Рапорт подвергал жестокой критике самый план постановки заграждения. Доказывалось, что план был разработан штабом красной стороны с наивной кустарщиной, без глубокого анализа всех вариантов возможных действий противника, с путаной формулировкой решения, с небрежной документацией. Особо возмутительным был «Исторический и гидрологический обзор банки Чертова Плешь», где были допущены грубая неграмотность в определении господствующих на ней ветров и вопиющие ошибки в оценке стратегического значения этой банки для петровского галерного флота. Затем оказалось уместным (с дозволительной в официальном документе долей иронии!) показать на примере Пийчика уровень знаний современного командного состава вообще и намекнуть, как губительно доверять даже незначительную операцию командиру, не имеющему академического образования. Тут в голове мелькнула интереснейшая мысль, и, написав заглавие посвященного ей пункта одиннадцатого — «Некоторые соображения по вопросу о влиянии индивидуальности командующего операцией на общий ход выполнения таковой», — будущий руководитель кафедры пожалел, что не догадался сразу же подложить копирку, ибо мысли, излагаемые в рапорте, превращали его в готовый конспект лекции по курсу военно-морского искусства.
Между тем тот, кто своим поведением вызвал к жизни этот замечательный образец глубокого академического анализа, то есть сам Пийчик, молча стоял на мостике, вперив глаза в сырую и плотную темноту, и ждал.
Чего?.. Маяка?.. Гибели?.. Или встречного корабля, чтобы спросить у него семафором его место?

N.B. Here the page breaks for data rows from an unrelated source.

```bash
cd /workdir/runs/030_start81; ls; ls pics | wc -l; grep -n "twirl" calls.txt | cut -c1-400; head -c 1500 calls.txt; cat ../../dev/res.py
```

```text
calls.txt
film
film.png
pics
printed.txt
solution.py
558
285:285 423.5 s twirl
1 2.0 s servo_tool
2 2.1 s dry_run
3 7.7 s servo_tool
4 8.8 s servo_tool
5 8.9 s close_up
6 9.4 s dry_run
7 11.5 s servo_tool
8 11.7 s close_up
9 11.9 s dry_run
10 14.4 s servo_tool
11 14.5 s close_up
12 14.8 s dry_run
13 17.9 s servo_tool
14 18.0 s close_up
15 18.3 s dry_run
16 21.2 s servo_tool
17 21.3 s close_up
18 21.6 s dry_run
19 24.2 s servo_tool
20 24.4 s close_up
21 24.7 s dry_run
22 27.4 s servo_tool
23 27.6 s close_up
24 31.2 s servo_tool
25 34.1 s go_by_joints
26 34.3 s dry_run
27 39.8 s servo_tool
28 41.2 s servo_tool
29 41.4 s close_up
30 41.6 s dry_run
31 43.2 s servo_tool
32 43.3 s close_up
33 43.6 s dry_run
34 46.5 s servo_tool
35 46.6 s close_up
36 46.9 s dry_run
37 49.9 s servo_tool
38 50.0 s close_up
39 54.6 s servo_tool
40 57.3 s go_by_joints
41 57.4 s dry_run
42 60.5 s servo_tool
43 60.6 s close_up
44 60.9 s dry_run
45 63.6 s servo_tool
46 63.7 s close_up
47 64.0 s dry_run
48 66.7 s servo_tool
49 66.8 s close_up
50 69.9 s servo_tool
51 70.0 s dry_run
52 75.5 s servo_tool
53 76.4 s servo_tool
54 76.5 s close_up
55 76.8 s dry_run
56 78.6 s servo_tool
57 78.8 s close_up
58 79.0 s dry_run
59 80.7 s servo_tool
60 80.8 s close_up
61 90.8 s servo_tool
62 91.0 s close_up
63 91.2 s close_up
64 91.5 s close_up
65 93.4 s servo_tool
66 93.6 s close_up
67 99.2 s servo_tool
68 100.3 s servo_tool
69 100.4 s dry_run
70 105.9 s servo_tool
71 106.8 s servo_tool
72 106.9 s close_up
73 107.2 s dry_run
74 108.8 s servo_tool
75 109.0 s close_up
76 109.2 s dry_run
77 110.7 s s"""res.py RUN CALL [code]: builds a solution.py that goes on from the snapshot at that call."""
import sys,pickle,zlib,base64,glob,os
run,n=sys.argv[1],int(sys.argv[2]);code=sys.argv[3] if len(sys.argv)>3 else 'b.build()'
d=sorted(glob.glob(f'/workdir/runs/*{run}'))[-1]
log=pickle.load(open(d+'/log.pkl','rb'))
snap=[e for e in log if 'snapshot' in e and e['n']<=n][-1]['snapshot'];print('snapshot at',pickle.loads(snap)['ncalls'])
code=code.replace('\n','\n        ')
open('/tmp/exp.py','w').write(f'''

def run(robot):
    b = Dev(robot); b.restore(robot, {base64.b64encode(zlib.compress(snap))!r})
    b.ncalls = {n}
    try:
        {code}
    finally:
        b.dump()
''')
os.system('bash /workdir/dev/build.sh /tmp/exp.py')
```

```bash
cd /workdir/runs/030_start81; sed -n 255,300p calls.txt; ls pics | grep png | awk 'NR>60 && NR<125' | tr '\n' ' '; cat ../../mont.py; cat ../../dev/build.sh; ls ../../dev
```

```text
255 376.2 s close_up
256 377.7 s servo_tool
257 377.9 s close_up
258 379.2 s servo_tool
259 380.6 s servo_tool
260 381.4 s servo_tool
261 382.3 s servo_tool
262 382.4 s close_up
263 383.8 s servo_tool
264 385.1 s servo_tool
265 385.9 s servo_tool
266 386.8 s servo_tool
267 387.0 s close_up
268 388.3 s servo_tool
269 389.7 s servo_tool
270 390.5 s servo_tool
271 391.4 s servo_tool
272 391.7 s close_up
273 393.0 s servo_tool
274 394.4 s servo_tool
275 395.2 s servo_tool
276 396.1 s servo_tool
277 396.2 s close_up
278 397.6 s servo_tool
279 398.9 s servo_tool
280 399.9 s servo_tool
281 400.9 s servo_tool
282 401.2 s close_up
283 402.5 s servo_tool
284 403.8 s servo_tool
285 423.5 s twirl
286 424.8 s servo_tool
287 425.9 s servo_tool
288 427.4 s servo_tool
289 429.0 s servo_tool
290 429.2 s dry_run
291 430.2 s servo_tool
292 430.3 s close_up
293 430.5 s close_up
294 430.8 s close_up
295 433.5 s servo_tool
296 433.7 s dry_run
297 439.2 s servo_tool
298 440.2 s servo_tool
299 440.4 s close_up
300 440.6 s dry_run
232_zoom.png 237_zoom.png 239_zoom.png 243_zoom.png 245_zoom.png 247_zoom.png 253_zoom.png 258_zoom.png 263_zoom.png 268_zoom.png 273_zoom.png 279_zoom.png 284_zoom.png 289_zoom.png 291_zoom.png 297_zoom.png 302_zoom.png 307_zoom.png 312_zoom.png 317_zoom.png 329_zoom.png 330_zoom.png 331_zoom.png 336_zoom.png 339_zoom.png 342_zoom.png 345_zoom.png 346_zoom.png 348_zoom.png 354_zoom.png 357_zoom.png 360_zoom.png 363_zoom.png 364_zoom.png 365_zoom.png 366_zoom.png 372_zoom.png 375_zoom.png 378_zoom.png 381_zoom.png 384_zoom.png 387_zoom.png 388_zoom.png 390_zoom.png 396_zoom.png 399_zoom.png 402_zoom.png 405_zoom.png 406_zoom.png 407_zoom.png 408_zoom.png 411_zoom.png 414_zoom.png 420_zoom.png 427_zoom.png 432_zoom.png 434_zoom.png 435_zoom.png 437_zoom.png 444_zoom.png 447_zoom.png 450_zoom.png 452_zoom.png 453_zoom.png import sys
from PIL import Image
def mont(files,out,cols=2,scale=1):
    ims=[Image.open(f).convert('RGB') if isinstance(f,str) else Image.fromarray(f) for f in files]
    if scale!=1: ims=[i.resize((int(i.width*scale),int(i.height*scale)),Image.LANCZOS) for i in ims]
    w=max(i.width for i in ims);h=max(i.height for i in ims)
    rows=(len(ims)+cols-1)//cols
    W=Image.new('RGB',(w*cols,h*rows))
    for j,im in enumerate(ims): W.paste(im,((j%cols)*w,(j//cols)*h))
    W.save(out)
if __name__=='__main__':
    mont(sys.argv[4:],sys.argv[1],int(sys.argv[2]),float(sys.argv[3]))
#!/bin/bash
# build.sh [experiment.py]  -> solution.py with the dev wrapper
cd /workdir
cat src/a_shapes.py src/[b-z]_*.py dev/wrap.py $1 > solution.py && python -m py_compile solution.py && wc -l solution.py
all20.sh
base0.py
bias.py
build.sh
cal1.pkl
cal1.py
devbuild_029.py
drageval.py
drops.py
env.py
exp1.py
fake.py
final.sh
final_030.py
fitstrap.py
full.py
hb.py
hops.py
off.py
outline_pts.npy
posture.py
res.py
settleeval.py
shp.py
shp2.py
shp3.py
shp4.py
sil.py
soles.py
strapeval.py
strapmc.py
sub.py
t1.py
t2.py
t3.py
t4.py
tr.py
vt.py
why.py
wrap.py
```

Ужасна судьба корабля, потерявшего свое место в море! Еще ужаснее состояние его капитана: впиваясь судорожно стиснутыми руками в поручни, он всматривается в темноту, обвиняя себя в преступной небрежности, с тоской в душе вспоминая дорогие лица жены и детей, оставленных на далеком берегу… С дрожью ждет он страшного удара о подводный камень, и каждый гребень волны, белеющий во мраке, чудится ему зловещим прибоем у береговых скал, который превратит в обломки его корабль… Ежеминутно готов он крикнуть громовым голосом роковой приказ «руби грот-мачту!», чтобы, испытав и это последнее отчаянное средство к спасению, остаться со скрещенными на груди руками на мостике корабля, уходящего в бездну…(3) И если даст ему судьба пережить эту страшную ночь, то утром соплаватели с молчаливым уважением отведут взоры от его поседевшей за эту ночь головы…
Нет, напрасно тому, кто сам не терял свое место в море, угадывать, что творится в душе такого капитана, какие чувства терзают его сердце, какие мысли мучают его изнемогающий ум…
— Ведь вот же до чего курить охота, чертова кукла, — сказал Пийчик, оборачиваясь к окну рубки. — Поищи-ка, Фрол Саввич, может, где в столе завалялось…
— Смотрел уж, Ян Яныч, — мрачно ответил Гужевой. — Все как есть скурили. Доплавались… ни места, ни табаку…
— Плохо, — печально вздохнул Пийчик — Я без табаку думать не могу.